As operações de resgate avançam lentamente neste domingo (30) no Nepal e na China, em meio a condições perigosas. Equipes tentam localizar sobreviventes quatro dias após as inundações devastadoras que deixaram cerca de 760 mortos. Mais de 3 mil pessoas continuam desaparecidas, e as esperanças de encontrar sobreviventes sob a lama e os escombros diminuem.

30 ago 2026 - 07h56
Resumo
O colapso de uma geleira no Himalaia gerou enxurradas devastadoras que deixaram ao menos 768 mortos e mais de 3 mil desaparecidos no Nepal e na China. Equipes internacionais enfrentam condições perigosas para tentar resgatar cerca de 100 trabalhadores presos em um túnel. Com sepultamentos iniciados por razões sanitárias, o Nepal apela por ajuda humanitária bilionária, enquanto autoridades e cientistas alertam que a tragédia é reflexo do agravamento das mudanças climáticas globais.

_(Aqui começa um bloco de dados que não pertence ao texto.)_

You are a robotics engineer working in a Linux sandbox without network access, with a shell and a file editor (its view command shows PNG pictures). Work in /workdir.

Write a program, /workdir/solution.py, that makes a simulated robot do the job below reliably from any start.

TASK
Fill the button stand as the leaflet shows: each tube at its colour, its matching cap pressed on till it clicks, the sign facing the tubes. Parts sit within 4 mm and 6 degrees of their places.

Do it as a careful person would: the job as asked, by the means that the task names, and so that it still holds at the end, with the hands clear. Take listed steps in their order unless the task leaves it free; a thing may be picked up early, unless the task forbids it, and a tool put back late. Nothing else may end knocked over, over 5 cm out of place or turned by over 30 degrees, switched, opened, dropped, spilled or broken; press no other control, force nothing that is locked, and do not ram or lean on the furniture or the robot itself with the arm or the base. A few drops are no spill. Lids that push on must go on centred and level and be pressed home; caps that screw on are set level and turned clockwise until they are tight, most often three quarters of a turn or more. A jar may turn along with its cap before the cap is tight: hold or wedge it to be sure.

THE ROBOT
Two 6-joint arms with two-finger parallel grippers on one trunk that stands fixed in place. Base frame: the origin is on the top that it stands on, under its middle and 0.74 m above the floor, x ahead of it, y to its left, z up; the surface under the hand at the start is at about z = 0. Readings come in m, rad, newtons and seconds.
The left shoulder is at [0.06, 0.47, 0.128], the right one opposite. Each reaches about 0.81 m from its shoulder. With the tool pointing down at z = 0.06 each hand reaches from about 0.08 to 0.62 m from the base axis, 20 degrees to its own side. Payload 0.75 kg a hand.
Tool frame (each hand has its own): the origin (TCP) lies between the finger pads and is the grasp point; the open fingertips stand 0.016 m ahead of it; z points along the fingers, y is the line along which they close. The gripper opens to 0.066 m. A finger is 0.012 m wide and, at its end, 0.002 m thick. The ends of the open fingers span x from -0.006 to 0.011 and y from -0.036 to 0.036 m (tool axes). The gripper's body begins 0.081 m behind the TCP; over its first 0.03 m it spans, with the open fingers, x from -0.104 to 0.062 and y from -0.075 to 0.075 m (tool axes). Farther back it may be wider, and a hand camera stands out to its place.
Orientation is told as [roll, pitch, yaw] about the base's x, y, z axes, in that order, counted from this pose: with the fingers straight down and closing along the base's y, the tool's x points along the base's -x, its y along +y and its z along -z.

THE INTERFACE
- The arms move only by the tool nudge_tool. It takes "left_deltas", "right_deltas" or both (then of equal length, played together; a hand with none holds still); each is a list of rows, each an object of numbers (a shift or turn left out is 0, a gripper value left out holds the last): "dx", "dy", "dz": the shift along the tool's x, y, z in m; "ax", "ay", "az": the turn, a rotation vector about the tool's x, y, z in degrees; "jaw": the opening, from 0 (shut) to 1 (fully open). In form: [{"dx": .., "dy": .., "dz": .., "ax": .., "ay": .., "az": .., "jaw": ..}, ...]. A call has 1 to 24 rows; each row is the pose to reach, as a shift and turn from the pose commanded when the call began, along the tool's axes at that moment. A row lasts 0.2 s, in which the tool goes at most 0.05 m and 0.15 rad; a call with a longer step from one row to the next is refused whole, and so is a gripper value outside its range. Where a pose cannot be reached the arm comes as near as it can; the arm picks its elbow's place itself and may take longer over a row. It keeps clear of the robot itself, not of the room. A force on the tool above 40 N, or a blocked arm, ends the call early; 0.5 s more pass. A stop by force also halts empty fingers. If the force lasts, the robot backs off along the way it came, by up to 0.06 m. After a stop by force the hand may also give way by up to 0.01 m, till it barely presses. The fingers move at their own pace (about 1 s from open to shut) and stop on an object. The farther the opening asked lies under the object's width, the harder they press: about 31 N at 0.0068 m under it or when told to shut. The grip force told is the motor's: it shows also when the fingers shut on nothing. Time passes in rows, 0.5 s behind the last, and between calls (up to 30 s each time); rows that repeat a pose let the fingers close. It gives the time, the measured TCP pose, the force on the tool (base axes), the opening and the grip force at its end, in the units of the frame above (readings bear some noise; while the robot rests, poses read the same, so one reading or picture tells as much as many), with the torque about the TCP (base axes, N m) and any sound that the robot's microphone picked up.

Em uma área profundamente devastada pela enorme enxurrada provocada pelo colapso de uma geleira do Himalaia, as equipes de resgate são obrigadas a trabalhar sob a ameaça constante de novos desastres naturais.

Membros do Exército do Nepal, vestindo trajes de proteção, transferem um corpo para um centro de armazenamento temporário, em Bharatpur, Chitwan, Nepal, em 30 de agosto de 2026.
Membros do Exército do Nepal, vestindo trajes de proteção, transferem um corpo para um centro de armazenamento temporário, em Bharatpur, Chitwan, Nepal, em 30 de agosto de 2026.
Foto: REUTERS - Navesh Chitrakar / RFI

Neste domingo, as autoridades nepalesas voltaram a pedir cautela devido a uma nova elevação do nível das águas do rio Bhotekoshi, que transbordou na quarta-feira após a avalanche de rocha e gelo.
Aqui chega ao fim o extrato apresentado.